24.04.2024 | Frühmittelalter

DNA-Analysen geben neue Einblicke in Familienverhältnisse der Steppenvölker

Ein internationales Forschungsteam hat genetische Untersuchungen an Überresten aus über tausend Jahre alten Gräbern mit archäologischen, anthropologischen und historischen Befunden kombiniert, um die Lebensweise, Familienbeziehungen und das Verhältnis von Männern und Frauen der Awaren zu rekonstruieren. Das Steppenvolk ist im 6. Jahrhundert aus Zentralasien nach Zentraleuropa gekommen und hat die Region 250 Jahre beherrscht. Die Ergebnisse, zu denen auch die Österreichische Akademie der Wissenschaften beigetragen hat, wurden soeben in der Fachzeitschrift Nature veröffentlicht.

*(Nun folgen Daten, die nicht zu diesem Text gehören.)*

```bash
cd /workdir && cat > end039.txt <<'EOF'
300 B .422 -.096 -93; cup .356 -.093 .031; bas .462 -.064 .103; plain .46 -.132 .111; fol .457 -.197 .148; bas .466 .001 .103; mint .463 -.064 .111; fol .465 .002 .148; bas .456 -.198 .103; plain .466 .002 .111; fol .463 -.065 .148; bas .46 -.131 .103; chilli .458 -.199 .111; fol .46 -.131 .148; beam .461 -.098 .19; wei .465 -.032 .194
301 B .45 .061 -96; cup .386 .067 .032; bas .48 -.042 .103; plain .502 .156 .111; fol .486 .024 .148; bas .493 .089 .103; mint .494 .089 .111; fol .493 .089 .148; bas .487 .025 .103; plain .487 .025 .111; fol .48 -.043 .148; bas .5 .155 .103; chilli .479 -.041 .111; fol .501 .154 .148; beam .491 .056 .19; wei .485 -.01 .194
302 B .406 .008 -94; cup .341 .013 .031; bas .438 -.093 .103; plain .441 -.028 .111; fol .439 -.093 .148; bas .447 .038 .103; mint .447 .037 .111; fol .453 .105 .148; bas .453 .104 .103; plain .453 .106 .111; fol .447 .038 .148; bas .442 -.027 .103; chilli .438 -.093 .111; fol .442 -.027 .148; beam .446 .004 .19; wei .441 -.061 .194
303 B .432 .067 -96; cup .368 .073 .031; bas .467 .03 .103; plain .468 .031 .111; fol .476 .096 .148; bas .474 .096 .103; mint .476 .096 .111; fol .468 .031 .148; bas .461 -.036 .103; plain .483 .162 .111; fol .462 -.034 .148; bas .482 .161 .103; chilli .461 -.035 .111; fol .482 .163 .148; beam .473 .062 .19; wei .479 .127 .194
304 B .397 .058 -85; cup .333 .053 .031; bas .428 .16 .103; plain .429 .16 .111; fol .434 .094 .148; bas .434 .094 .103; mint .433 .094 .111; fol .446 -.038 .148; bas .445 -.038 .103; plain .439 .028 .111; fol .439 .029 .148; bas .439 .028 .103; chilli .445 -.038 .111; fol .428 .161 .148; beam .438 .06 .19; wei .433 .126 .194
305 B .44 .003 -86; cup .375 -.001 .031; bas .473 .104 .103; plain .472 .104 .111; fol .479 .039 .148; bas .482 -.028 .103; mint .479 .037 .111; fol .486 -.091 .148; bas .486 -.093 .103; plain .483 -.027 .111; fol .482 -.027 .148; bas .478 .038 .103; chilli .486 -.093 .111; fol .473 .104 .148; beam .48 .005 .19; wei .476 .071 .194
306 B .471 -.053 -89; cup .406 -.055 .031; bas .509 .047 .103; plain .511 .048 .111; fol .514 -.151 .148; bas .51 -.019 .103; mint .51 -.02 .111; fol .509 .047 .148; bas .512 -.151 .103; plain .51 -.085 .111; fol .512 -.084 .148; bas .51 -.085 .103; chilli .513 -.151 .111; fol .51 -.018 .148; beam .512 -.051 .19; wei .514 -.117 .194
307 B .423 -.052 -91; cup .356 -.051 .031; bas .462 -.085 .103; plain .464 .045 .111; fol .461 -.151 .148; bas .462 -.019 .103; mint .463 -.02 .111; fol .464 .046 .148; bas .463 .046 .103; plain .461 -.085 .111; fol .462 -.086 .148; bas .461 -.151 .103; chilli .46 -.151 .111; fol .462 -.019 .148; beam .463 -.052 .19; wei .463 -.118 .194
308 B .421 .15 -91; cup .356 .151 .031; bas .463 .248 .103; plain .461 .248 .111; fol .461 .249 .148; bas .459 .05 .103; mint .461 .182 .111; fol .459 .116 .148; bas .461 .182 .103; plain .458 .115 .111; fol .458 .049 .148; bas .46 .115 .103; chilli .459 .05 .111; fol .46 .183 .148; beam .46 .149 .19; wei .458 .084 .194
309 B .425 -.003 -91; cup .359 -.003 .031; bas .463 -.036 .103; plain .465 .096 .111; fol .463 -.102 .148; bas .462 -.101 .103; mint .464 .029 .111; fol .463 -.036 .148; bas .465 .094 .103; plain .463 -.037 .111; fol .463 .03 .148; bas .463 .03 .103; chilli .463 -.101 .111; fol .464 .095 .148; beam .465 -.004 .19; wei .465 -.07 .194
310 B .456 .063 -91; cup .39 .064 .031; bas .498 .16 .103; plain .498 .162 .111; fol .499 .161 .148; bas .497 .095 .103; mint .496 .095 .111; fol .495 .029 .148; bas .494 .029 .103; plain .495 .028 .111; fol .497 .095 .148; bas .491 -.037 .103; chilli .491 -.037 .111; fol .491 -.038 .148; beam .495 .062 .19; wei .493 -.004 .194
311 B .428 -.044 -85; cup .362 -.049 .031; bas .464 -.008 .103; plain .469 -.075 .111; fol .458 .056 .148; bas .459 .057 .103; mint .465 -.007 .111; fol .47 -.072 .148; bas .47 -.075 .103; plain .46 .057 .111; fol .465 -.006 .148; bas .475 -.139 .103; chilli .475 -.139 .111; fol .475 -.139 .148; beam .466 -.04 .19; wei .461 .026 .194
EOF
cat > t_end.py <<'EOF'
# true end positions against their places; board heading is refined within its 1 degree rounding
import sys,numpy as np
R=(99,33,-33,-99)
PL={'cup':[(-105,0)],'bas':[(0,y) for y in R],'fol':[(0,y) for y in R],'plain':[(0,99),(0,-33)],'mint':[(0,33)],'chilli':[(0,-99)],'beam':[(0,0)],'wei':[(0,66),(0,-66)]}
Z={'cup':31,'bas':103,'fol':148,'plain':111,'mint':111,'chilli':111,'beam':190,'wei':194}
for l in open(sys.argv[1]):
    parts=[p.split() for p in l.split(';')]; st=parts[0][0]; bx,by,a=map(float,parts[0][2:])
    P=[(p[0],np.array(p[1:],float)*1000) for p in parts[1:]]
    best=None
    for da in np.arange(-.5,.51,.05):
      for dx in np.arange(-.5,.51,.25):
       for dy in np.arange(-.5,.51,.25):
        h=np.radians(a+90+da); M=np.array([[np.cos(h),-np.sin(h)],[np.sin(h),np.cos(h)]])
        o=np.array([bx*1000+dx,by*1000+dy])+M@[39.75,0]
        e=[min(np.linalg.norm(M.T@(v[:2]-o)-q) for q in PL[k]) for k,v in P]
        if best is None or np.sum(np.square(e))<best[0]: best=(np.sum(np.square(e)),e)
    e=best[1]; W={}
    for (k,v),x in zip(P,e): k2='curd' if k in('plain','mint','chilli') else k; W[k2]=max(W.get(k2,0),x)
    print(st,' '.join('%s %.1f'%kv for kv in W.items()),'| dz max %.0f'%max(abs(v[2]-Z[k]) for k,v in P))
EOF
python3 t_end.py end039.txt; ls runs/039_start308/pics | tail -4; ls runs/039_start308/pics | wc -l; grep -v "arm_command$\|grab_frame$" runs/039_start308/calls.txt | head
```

Forscher:innen haben Daten aus Genanalysen mit historischen Aufzeichnungen, Befunden und anthropologischen Ergebnissen kombiniert, um neue Informationen über die Lebensweise der Awaren in Mitteleuropa zu gewinnen. © Max Planck Institute for Evolutionary Anthropology

Im frühen Mittelalter konnten die Awaren, ein Steppenvolk, das ursprünglich aus Zentralasien stammte, ein bedeutendes Reich im östlichen Mitteleuropa errichten. Die Besiedlung begann im 6. Jahrhundert nach Christus von der pannonischen Tiefebene aus und das Herrschaftsgebiet der Neuankömmlinge umfasste auch den Osten des heutigen Österreichs. Die Awaren sind heute weniger bekannt als ihre Vorgänger, die Hunnen, die in jedem Schulgeschichtsbuch Erwähnung finden, aber ihre 250-jährige Herrschaft in Zentraleuropa hat unauslöschliche Spuren hinterlassen, zum Beispiel in Form von über 100.000 Gräbern, die von Forscher:innen gefunden wurden.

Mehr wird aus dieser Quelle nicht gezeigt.